Il faut le dire sans détour : sur le parc d’autocars de tourisme, les véhicules équipés d’un élévateur et d’emplacements pour fauteuil restent minoritaires. La difficulté tient à leur disponibilité bien plus qu’à la bonne volonté des transporteurs, et elle se règle par l’anticipation.
La conséquence pratique est simple : si une personne de votre groupe voyage en fauteuil, ou monte difficilement des marches, dites-le dans la demande initiale. Ce point conditionne le véhicule, donc le devis. Signalé après coup, il oblige à tout reprendre.
Ce que « véhicule accessible » recouvre
Un autocar accessible dispose d’un élévateur ou d’une rampe permettant l’embarquement en fauteuil, et d’un ou deux emplacements équipés d’ancrages pour immobiliser le fauteuil pendant le trajet. Ce sont deux équipements distincts : l’un permet de monter, l’autre permet de voyager en sécurité.
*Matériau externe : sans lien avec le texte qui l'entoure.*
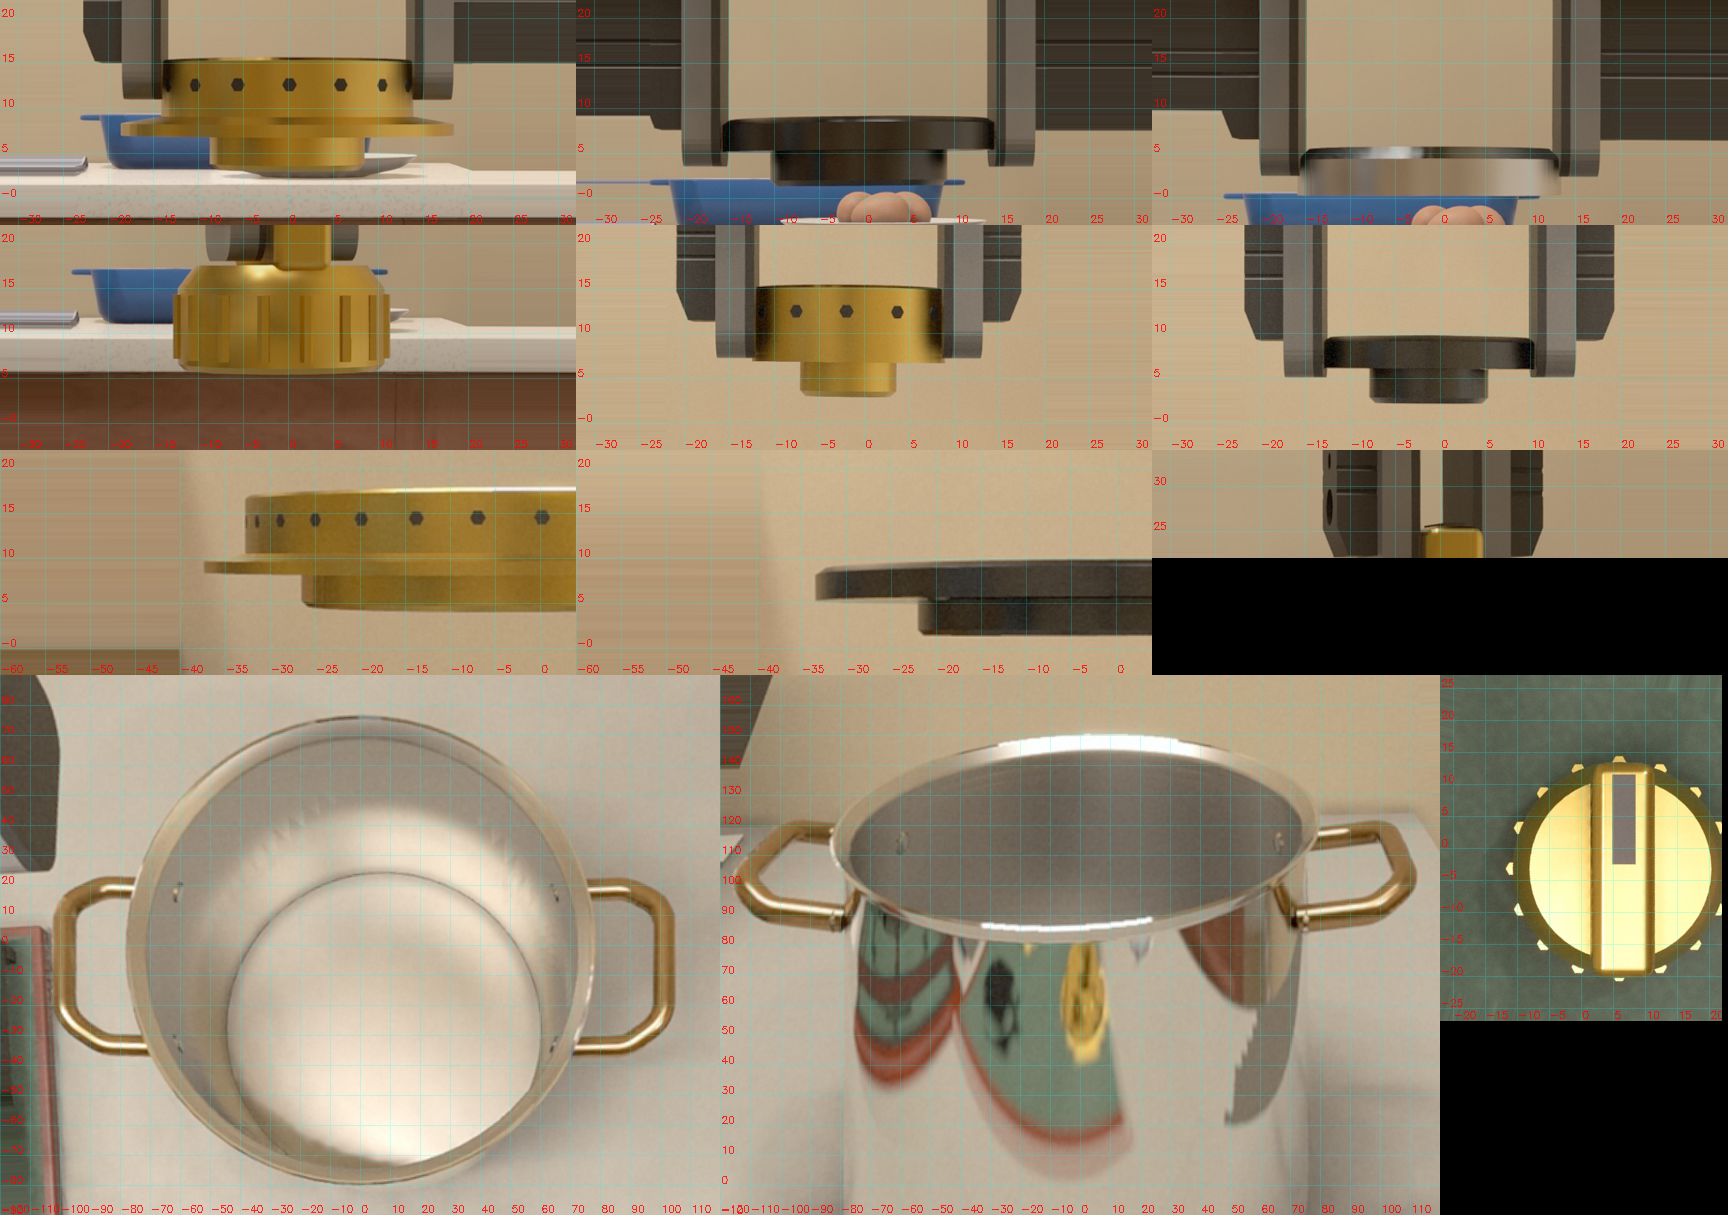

Un autocar de tourisme standard ne dispose ni de l’un ni de l’autre. Son accès se fait par trois à quatre marches, ce qui suffit à écarter une partie des situations bien au-delà du seul fauteuil roulant.
Le fauteuil en soute
Quand la personne peut prendre place sur un siège, le fauteuil pliant voyage en soute. C’est la solution la plus courante et la plus souple : elle ne demande pas de véhicule spécifique, seulement d’être annoncée pour réserver le volume et prévoir l’aide à l’embarquement.
Elle ne convient évidemment pas à un fauteuil électrique, dont le poids et l’encombrement relèvent d’un autre traitement, ni aux situations où la personne ne peut pas quitter son fauteuil.
L’accompagnement
Le conducteur d’un autocar n’est pas un accompagnant : sa responsabilité porte sur le véhicule et la conduite, et il ne peut pas assurer une aide individuelle continue pendant le trajet.
Sur un déplacement de groupe, l’accompagnement se prévoit donc du côté de l’organisateur. Cela vaut aussi pour les temps d’attente et les arrêts, où les besoins se manifestent souvent davantage que pendant le roulage.
Ce qu’il faut préciser dans la demande
Trois informations suffisent à orienter la réponse : le nombre de personnes concernées, le type de fauteuil ou d’aide à la mobilité, et la capacité ou non à prendre place sur un siège. Ajoutez-y les contraintes du point de prise en charge, qui pèsent autant que le véhicule.
Avec ces éléments, la réponse tombe dès le devis : véhicule équipé disponible ou non, à quelle date, à quelles conditions. Sans eux, elle arrive trop tard.
Sources
Cette page décrit la réglementation applicable au transport de voyageurs à la date de sa publication. Elle ne remplace pas les textes officiels, qui font seuls autorité.